Tutti noi abbiamo un deserto interiore, un vuoto interiore. Dal modo in cui lo abitiamo o dal modo in cui ci rifiutiamo di abitarlo dipendono rispettivamente la nostra libertà o la nostra schiavitù. È in virtù dell'esercizio della nostra libertà nel deserto che ci sono stati dati i noti consigli evangelici di povertà (di spirito), di castità e di obbedienza.

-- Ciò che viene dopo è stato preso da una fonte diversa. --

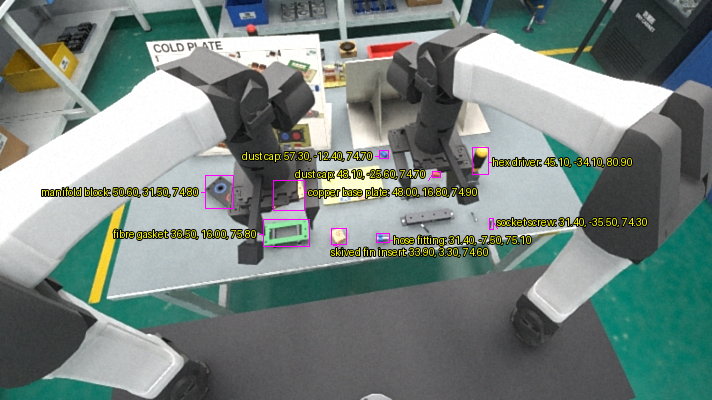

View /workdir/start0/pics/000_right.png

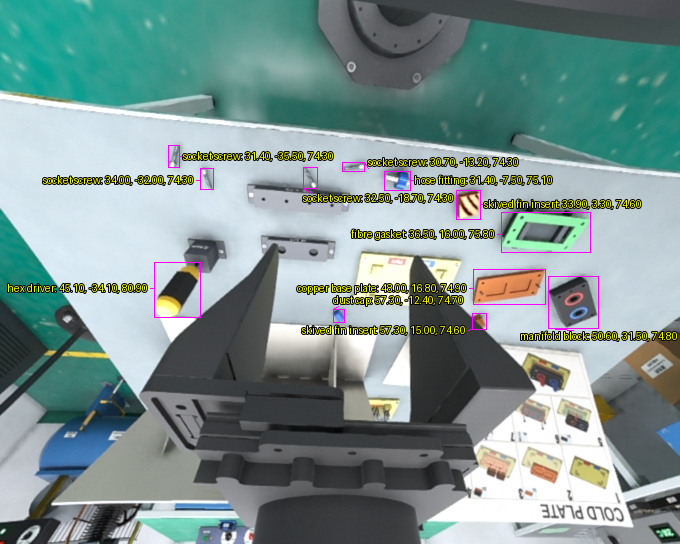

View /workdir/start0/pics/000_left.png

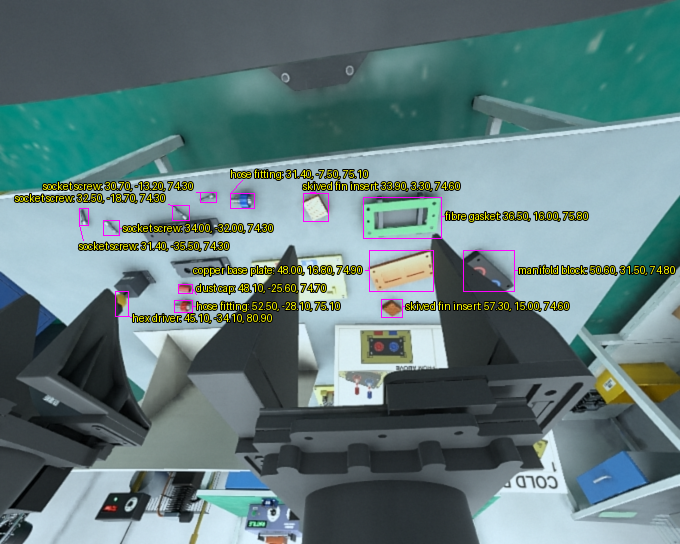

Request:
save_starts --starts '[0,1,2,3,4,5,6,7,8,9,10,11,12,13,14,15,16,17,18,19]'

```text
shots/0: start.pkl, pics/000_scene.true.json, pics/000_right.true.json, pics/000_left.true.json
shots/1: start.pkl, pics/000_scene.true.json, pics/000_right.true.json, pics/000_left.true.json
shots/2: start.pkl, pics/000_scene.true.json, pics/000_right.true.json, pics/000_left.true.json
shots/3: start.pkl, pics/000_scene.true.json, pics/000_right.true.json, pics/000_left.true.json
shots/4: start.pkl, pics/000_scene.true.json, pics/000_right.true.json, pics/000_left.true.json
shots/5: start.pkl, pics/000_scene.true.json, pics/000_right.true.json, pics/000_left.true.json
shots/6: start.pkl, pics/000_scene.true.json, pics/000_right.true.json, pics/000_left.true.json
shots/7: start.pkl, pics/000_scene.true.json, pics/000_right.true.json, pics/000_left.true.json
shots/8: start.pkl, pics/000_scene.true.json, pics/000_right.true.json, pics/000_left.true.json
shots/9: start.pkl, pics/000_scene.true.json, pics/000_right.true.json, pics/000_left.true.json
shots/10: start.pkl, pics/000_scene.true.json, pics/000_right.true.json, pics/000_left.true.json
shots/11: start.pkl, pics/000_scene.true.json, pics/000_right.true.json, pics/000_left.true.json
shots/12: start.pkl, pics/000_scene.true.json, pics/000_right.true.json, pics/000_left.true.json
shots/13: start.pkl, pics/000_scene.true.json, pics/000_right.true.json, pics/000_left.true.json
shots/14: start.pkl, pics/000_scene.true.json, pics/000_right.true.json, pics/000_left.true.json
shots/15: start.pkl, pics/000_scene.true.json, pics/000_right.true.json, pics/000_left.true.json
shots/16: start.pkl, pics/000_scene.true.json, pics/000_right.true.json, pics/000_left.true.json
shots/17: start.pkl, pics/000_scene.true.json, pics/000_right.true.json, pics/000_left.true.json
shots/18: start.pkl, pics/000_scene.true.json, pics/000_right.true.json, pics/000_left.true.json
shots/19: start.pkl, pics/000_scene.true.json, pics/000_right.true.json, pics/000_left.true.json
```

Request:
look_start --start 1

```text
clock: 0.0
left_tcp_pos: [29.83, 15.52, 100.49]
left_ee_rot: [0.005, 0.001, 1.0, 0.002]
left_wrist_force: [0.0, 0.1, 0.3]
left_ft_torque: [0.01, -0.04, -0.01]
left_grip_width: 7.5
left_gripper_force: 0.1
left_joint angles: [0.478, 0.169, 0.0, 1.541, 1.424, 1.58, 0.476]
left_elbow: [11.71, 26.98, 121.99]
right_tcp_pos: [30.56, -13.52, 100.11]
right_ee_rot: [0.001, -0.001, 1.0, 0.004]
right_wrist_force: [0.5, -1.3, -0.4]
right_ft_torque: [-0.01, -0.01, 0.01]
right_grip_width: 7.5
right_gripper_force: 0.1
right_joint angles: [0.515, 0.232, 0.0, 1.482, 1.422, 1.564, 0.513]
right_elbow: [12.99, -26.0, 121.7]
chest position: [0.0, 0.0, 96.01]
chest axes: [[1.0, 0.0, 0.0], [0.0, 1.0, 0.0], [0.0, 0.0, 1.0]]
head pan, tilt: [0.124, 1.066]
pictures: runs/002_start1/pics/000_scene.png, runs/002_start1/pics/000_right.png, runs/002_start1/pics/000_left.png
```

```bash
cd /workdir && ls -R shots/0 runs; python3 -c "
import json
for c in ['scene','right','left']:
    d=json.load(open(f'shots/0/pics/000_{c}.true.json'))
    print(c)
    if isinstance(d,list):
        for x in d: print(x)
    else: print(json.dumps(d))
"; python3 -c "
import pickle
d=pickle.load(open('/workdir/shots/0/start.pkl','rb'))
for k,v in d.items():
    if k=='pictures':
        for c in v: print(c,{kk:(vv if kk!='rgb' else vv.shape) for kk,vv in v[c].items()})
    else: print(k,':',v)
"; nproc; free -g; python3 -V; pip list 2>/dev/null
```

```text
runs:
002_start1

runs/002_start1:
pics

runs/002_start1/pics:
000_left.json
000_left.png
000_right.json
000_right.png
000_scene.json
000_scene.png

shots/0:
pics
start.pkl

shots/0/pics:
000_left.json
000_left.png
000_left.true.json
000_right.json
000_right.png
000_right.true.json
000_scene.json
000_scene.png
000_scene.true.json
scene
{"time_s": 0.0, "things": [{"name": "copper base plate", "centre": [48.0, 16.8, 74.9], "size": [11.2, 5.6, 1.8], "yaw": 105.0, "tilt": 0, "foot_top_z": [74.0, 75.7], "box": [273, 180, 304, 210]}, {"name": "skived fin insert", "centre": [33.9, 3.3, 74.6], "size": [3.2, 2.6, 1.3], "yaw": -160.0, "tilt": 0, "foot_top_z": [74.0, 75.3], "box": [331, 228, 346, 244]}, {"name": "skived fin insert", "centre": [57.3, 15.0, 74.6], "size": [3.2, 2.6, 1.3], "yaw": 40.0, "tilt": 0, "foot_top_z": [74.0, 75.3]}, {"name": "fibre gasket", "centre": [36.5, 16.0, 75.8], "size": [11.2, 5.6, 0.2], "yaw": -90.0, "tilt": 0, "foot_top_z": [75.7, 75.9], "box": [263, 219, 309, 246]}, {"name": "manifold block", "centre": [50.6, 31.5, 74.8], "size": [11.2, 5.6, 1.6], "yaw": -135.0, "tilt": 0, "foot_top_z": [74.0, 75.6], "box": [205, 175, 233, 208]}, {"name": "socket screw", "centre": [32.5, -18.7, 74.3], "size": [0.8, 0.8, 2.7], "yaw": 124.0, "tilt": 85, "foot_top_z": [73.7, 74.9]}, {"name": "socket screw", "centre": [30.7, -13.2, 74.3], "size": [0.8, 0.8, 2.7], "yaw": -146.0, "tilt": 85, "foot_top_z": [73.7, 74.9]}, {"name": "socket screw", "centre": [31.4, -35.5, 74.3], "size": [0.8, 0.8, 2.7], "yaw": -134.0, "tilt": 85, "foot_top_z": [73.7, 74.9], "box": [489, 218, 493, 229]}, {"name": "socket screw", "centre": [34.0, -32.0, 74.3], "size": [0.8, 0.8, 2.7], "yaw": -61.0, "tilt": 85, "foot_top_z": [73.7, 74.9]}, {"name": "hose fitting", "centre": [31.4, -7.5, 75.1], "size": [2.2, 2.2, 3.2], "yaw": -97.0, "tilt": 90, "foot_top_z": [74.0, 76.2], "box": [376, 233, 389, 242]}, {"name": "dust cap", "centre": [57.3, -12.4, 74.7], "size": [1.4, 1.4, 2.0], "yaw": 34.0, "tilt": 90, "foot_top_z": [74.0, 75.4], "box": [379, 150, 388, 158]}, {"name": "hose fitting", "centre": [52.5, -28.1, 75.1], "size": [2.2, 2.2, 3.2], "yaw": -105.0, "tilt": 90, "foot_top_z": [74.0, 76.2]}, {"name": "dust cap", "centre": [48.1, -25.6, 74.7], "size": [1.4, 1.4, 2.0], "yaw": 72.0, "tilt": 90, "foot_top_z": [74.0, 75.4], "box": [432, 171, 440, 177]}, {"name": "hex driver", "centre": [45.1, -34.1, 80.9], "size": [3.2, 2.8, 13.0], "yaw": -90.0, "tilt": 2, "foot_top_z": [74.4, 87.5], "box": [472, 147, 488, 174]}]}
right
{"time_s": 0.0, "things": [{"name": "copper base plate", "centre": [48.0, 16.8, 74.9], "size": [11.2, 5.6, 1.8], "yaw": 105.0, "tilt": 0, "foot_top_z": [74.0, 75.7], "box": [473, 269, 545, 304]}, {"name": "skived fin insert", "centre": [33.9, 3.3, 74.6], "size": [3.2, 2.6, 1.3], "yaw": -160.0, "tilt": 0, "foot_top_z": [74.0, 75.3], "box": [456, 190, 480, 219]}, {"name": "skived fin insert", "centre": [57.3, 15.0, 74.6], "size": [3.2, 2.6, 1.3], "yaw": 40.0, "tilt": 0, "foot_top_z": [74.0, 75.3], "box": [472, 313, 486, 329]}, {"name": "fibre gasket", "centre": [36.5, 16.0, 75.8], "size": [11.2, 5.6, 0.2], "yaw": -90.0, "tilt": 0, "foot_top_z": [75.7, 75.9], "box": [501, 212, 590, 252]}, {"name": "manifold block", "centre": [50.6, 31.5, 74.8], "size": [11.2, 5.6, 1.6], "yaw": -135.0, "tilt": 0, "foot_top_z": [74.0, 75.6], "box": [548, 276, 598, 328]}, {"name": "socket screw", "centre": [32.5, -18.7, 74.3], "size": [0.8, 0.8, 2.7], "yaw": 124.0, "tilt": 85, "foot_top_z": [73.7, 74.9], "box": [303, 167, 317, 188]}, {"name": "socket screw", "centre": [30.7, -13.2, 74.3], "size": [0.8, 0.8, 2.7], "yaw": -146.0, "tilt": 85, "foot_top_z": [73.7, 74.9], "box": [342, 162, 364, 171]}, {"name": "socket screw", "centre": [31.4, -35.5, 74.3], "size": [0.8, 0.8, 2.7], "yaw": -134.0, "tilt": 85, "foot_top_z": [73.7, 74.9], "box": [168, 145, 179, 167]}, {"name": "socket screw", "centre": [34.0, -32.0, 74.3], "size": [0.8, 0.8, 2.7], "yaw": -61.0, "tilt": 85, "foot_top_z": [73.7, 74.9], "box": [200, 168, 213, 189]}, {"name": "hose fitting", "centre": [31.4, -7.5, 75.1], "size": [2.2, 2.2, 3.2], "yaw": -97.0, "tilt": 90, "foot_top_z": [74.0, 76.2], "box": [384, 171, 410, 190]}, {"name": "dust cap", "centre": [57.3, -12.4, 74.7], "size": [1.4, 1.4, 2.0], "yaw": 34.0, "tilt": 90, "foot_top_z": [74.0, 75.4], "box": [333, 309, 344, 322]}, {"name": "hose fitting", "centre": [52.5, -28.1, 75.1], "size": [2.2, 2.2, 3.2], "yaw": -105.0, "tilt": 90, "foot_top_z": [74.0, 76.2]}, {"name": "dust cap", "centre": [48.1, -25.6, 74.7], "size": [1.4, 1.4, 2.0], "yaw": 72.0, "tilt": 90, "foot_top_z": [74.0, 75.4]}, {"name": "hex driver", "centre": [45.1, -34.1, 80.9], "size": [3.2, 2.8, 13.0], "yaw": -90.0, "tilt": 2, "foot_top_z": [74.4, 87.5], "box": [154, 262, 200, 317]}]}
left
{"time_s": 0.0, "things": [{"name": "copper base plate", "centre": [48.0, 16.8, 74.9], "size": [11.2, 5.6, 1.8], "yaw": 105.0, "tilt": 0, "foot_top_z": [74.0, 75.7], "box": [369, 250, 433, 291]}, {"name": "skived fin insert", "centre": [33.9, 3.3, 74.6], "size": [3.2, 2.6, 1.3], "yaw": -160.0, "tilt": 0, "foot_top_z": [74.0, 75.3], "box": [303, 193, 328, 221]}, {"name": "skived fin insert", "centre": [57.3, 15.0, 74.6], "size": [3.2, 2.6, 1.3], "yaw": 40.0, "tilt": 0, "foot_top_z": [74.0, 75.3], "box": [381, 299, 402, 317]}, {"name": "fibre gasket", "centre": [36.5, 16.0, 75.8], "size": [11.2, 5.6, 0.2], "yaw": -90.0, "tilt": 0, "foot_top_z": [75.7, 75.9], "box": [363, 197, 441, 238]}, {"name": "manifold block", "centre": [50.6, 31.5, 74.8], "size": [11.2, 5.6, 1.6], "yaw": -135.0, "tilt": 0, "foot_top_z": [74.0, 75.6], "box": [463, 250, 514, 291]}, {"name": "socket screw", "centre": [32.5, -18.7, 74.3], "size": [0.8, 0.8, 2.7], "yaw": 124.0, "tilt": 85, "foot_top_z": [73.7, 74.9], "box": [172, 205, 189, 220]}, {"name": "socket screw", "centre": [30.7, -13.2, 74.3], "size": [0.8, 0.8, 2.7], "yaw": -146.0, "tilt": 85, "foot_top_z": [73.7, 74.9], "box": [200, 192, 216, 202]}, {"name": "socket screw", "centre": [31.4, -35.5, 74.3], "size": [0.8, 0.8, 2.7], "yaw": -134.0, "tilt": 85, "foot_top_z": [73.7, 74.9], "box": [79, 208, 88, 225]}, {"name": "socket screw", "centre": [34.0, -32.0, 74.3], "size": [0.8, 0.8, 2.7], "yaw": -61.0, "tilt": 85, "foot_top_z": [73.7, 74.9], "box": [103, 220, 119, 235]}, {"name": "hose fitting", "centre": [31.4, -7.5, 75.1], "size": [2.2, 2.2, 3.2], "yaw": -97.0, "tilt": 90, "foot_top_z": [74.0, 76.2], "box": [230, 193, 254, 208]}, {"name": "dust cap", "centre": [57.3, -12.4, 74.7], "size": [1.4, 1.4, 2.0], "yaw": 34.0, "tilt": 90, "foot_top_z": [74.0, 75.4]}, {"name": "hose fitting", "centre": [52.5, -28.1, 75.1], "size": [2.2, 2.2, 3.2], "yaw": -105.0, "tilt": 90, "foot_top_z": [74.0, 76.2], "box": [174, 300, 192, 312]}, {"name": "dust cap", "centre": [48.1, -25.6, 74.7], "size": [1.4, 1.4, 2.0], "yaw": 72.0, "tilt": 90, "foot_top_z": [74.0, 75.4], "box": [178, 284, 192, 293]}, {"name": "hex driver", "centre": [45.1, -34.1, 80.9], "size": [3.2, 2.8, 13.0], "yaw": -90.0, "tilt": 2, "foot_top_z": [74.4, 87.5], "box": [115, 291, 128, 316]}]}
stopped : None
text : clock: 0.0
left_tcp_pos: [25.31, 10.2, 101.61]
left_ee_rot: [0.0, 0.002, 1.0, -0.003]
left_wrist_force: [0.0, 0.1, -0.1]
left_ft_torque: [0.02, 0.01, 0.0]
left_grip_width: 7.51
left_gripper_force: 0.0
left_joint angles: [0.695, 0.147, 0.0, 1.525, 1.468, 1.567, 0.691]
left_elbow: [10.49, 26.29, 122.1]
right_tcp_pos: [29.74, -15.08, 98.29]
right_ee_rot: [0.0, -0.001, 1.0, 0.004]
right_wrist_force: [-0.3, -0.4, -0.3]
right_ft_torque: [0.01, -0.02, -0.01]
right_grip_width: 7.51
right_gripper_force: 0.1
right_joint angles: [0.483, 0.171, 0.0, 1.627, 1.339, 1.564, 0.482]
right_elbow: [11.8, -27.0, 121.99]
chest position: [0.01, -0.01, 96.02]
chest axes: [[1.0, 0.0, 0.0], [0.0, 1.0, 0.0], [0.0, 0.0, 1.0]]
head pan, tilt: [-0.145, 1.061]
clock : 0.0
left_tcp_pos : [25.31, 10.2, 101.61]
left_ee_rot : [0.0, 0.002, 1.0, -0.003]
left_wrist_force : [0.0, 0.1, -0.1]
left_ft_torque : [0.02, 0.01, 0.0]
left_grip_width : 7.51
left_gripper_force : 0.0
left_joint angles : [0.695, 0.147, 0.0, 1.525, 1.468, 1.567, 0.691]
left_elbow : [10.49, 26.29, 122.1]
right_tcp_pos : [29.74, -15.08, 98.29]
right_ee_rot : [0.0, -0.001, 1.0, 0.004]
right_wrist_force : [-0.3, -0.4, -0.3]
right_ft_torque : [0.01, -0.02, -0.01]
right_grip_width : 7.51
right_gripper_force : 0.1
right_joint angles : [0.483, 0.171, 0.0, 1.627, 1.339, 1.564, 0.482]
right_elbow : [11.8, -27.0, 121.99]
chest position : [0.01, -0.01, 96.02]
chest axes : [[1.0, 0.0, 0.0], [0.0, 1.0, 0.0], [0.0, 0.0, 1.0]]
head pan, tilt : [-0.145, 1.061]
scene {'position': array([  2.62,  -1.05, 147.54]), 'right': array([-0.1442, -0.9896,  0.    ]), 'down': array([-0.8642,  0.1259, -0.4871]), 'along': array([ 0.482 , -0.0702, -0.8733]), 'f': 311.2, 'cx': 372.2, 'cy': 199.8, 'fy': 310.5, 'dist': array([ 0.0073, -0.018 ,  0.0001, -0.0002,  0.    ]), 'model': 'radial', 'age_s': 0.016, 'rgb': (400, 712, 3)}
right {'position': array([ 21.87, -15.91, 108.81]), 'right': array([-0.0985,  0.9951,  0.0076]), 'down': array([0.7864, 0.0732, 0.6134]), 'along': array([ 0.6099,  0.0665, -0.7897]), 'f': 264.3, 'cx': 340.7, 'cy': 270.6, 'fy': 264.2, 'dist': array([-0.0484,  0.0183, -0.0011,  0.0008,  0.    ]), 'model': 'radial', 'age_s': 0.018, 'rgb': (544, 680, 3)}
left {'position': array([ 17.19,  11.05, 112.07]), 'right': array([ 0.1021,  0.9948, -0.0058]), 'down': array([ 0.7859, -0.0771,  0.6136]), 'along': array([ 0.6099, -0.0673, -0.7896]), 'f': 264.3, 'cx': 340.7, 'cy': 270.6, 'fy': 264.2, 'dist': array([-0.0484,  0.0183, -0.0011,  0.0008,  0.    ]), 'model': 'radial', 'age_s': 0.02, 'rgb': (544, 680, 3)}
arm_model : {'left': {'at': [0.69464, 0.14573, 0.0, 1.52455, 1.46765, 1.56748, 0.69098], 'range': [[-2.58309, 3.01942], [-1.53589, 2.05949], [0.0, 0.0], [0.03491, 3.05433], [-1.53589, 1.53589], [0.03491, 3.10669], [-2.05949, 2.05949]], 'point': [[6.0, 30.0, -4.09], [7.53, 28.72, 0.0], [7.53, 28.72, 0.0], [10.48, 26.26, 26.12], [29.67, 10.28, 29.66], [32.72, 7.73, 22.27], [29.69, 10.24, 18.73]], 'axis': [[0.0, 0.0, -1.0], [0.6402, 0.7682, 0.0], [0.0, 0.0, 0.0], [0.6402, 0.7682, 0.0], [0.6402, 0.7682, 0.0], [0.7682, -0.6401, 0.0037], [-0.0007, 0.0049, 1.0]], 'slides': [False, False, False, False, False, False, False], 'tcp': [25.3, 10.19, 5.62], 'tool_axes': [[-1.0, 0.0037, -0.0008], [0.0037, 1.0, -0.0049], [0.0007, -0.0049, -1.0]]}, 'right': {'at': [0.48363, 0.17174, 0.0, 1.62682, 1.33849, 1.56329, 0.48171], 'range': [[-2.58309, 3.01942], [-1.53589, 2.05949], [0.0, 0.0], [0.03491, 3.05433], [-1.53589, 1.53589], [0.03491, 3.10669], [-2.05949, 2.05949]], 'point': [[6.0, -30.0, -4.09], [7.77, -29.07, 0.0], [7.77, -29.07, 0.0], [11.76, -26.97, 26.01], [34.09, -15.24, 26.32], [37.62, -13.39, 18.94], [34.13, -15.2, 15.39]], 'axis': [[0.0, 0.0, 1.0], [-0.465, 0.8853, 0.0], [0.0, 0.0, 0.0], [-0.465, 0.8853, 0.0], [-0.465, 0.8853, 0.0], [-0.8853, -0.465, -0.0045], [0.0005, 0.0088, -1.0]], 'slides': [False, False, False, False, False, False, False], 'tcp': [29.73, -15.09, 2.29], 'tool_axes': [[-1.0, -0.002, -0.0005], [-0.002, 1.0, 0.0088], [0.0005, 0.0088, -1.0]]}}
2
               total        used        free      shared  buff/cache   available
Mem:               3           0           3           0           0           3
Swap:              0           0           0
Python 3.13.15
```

Sono i tre pilastri su cui si regge la nostra libertà interiore. Sono le tre stelle polari interiori che dovrebbero guidare le nostre decisioni per evitare di finire schiavi delle ricchezze, dei piaceri e di altri esseri umani. Precisiamo subito al riguardo che povertà non è pauperismo; castità non è repressione della sessualità e di altri piaceri della vita; obbedienza non è sottomissione passiva agli altri. Anzi, i consigli evangelici servono proprio per evitare gli estremi opposti del pauperismo o dell'eccessivo accumulo di ricchezze; della repressione o delle dipendenze dai piaceri fisici; del dominio o della sottomissione agli altri.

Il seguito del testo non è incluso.